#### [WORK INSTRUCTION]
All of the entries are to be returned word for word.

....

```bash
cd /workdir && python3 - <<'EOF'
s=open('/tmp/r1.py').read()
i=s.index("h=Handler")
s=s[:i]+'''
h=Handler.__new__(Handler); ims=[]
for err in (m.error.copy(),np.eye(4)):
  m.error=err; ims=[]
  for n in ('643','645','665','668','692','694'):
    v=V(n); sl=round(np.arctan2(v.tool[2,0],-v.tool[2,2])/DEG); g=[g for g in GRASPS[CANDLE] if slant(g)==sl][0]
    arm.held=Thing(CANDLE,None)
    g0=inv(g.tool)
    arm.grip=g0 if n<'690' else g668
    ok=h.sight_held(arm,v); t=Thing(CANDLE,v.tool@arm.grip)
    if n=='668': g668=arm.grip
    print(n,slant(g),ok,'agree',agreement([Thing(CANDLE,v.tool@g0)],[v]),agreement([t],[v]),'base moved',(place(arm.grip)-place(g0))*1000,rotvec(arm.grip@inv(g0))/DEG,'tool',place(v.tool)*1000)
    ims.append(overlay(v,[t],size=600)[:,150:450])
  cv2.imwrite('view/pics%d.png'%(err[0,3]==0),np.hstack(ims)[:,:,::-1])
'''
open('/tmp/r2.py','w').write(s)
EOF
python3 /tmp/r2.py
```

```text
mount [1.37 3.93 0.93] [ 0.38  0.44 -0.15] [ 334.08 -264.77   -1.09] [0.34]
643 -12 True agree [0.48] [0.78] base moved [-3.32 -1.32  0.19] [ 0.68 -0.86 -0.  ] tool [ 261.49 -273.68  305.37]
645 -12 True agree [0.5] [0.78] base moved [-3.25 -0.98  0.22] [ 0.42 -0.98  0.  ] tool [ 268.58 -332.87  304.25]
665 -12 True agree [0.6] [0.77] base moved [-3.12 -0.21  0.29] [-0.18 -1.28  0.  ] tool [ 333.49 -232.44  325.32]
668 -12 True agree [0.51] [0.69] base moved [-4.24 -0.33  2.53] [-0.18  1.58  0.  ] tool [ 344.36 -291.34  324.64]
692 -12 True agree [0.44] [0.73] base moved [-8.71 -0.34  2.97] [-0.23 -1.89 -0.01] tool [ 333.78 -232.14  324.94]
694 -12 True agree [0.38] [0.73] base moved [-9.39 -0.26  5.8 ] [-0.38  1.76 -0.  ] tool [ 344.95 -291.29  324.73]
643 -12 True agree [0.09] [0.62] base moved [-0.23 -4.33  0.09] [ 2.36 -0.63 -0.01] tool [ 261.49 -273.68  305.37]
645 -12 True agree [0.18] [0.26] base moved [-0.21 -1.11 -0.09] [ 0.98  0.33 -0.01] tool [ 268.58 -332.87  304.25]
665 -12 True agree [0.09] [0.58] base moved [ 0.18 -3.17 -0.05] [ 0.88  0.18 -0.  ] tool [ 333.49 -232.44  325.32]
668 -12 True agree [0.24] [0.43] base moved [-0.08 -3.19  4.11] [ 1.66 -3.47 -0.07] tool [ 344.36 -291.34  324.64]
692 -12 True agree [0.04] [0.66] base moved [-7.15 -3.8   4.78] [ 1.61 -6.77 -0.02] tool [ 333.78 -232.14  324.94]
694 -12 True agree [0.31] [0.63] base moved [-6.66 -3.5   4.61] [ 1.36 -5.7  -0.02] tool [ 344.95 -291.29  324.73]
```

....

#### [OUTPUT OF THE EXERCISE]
```bash
cd /workdir && python3 - <<'EOF'
s=open('/tmp/r1.py').read()
i=s.index("h=Handler")
s=s[:i]+'''
h=Handler.__new__(Handler); ims=[]
for err in (m.error.copy(),np.eye(4)):
  m.error=err; ims=[]
  for n in ('643','645','665','668','692','694'):
    v=V(n); sl=round(np.arctan2(v.tool[2,0],-v.tool[2,2])/DEG); g=[g for g in GRASPS[CANDLE] if slant(g)==sl][0]
    arm.held=Thing(CANDLE,None)
    g0=inv(g.tool)
    arm.grip=g0 if n<'690' else g668
    ok=h.sight_held(arm,v); t=Thing(CANDLE,v.tool@arm.grip)
    if n=='668': g668=arm.grip
    print(n,slant(g),ok,'agree',agreement([Thing(CANDLE,v.tool@g0)],[v]),agreement([t],[v]),'base moved',(place(arm.grip)-place(g0))*1000,rotvec(arm.grip@inv(g0))/DEG,'tool',place(v.tool)*1000)
    ims.append(overlay(v,[t],size=600)[:,150:450])
  cv2.imwrite('view/pics%d.png'%(err[0,3]==0),np.hstack(ims)[:,:,::-1])
'''
open('/tmp/r2.py','w').write(s)
EOF
python3 /tmp/r2.py
```

```text
mount [1.37 3.93 0.93] [ 0.38  0.44 -0.15] [ 334.08 -264.77   -1.09] [0.34]
643 -12 True agree [0.48] [0.78] base moved [-3.32 -1.32  0.19] [ 0.68 -0.86 -0.  ] tool [ 261.49 -273.68  305.37]
645 -12 True agree [0.5] [0.78] base moved [-3.25 -0.98  0.22] [ 0.42 -0.98  0.  ] tool [ 268.58 -332.87  304.25]
665 -12 True agree [0.6] [0.77] base moved [-3.12 -0.21  0.29] [-0.18 -1.28  0.  ] tool [ 333.49 -232.44  325.32]
668 -12 True agree [0.51] [0.69] base moved [-4.24 -0.33  2.53] [-0.18  1.58  0.  ] tool [ 344.36 -291.34  324.64]
692 -12 True agree [0.44] [0.73] base moved [-8.71 -0.34  2.97] [-0.23 -1.89 -0.01] tool [ 333.78 -232.14  324.94]
694 -12 True agree [0.38] [0.73] base moved [-9.39 -0.26  5.8 ] [-0.38  1.76 -0.  ] tool [ 344.95 -291.29  324.73]
643 -12 True agree [0.09] [0.62] base moved [-0.23 -4.33  0.09] [ 2.36 -0.63 -0.01] tool [ 261.49 -273.68  305.37]
645 -12 True agree [0.18] [0.26] base moved [-0.21 -1.11 -0.09] [ 0.98  0.33 -0.01] tool [ 268.58 -332.87  304.25]
665 -12 True agree [0.09] [0.58] base moved [ 0.18 -3.17 -0.05] [ 0.88  0.18 -0.  ] tool [ 333.49 -232.44  325.32]
668 -12 True agree [0.24] [0.43] base moved [-0.08 -3.19  4.11] [ 1.66 -3.47 -0.07] tool [ 344.36 -291.34  324.64]
692 -12 True agree [0.04] [0.66] base moved [-7.15 -3.8   4.78] [ 1.61 -6.77 -0.02] tool [ 333.78 -232.14  324.94]
694 -12 True agree [0.31] [0.63] base moved [-6.66 -3.5   4.61] [ 1.36 -5.7  -0.02] tool [ 344.95 -291.29  324.73]
```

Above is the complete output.